2005 Salt Lake City Annual Meeting (October 16–19, 2005)

Paper No. 4
Presentation Time: 8:00 AM-12:00 PM

DEVELOPMENT OF A SURFACE ENHANCED RAMAN SPECTROSCOPY TECHNIQUE FOR IDENTIFICATION OF BIOMARKERS ON MARS


DUNN, D.S.1, SRIDHAR, N.1, PRICE, K.T.1, MILLER, M.A.1, PABALAN, R.T.1 and ABRAJANO, T.A.2, (1)Southwest Research Institute, 6220 Culebra Road, San Antonio, TX 78228-0510, (2)Department of Earth and Environmental Sciences, Rensselaer Polytechnic Institute, 110 8th Street, Troy, NY 12180-3590, ddunn@swri.org

In-situ analyses using a suite of on-board instruments on a number of small, scout missions to Mars are envisaged prior to more detailed sample return missions. Raman spectroscopy is a possible in-situ analytical tool because of the possibility of obtaining molecular and mineralogical information. Surface Enhanced Raman Spectroscopy (SERS) is a phenomenon whereby the Raman intensity is increased by as much as a million fold due to the presence of nano-sized silver or other appropriate metal particles on the surface to be analyzed.
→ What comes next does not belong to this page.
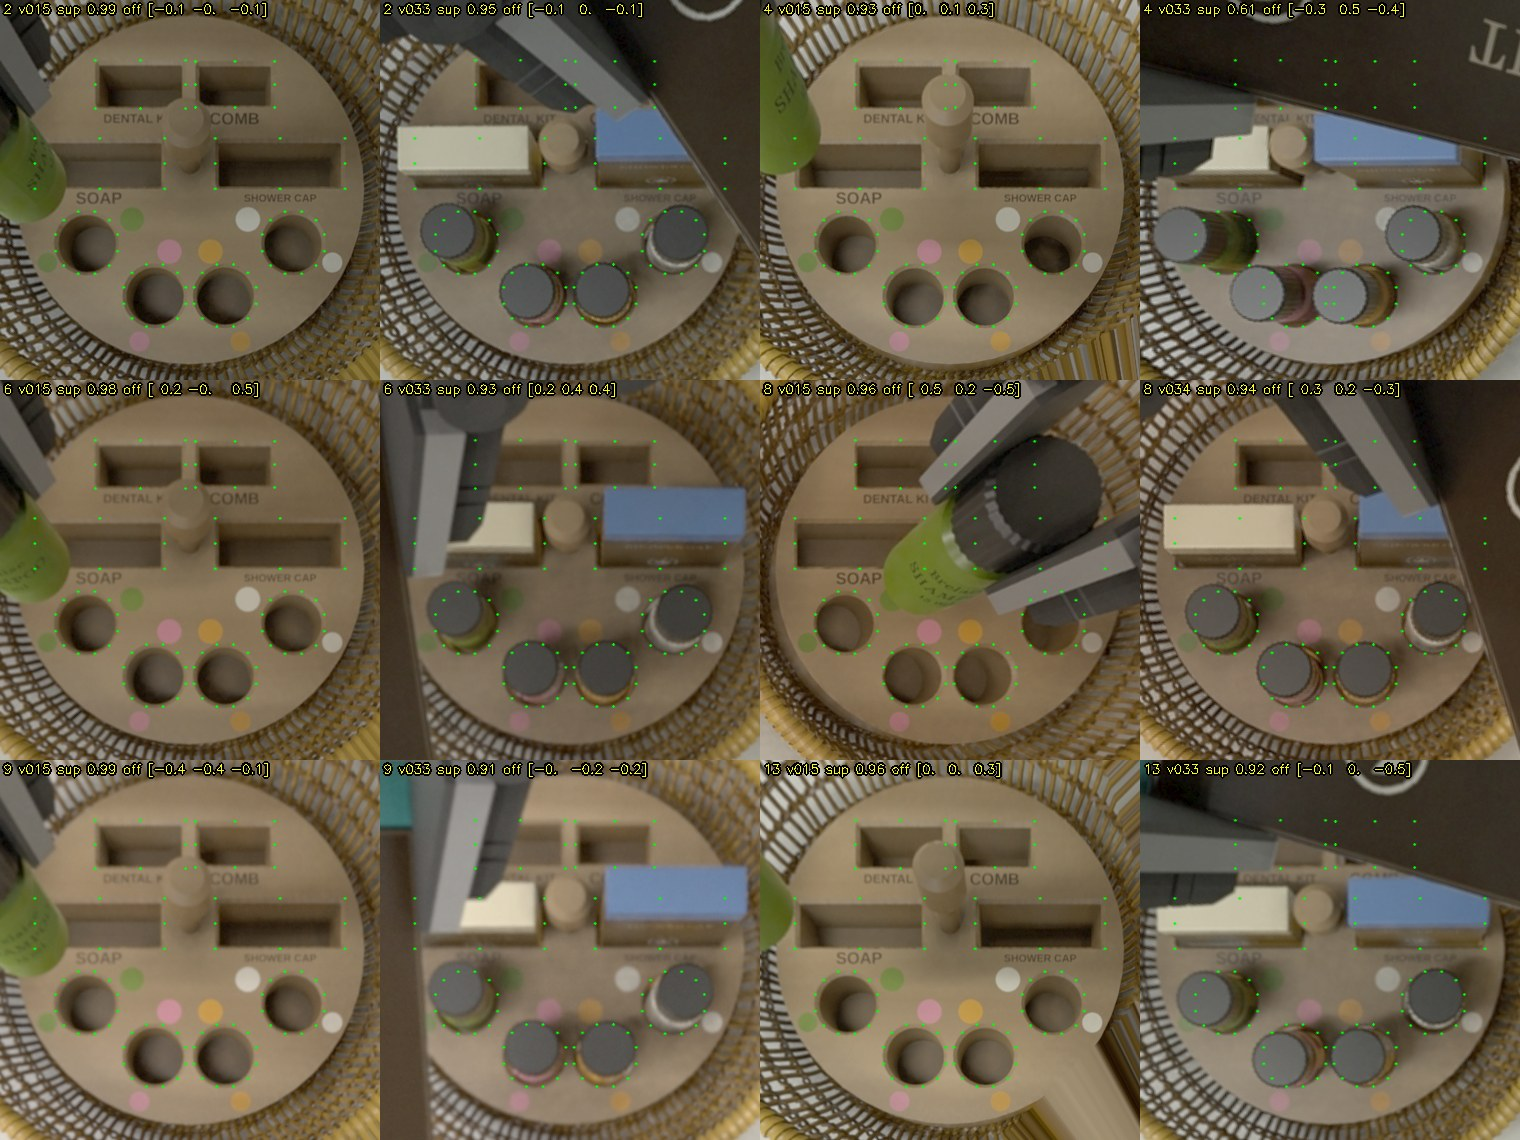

Using SERS may overcome some of the limitations of Raman spectroscopy including the inherently low intensity compared to the elastically scattered laser intensity and interference from fluorescence due to the electronic excitation of the molecule by the laser and may be useful for analyzing small concentrations of biomarkers in the Mars soil or minerals. SERS requires extremely close proximity of the molecule to be analyzed to the metal particles that form the SERS substrate. Such close proximity is difficult to achieve for solid phase. An “inverted” SERS technique is demonstrated where SERS-sensitive metal nanoparticles are deposited on the material to be analyzed.

We used Benzotriazole as a probe molecule and showed that the detection limit was less than 1 femtomole (10-15 moles). SERS was effective in detecting small concentrations of organic molecules on naturally occurring minerals, such as quartz. In this method, the colloidal silver was deposited from an aqueous phase. Chlorophyll, used as an analog of a biomarker molecule that could be present in small concentrations on Martian soil or subsurface, yielded Raman spectrum at concentrations as low as 78 femtomoles. Degradation of such molecules under 532 nm laser light was significant. SERS is especially useful in this regard because the time exposure and laser power needed for analysis could be reduced. Other biomarker analogs including phthalic acid and benzoic acid were also observed using SERS. Such a technique was also effective in detecting small concentrations of a powdered mineral mixed with a large concentration of another mineral (e.g., powdered pyrite mixed with silica powder). A comparison of different methods to obtain SERS of biomarkers that may be present on the Martian surface is described.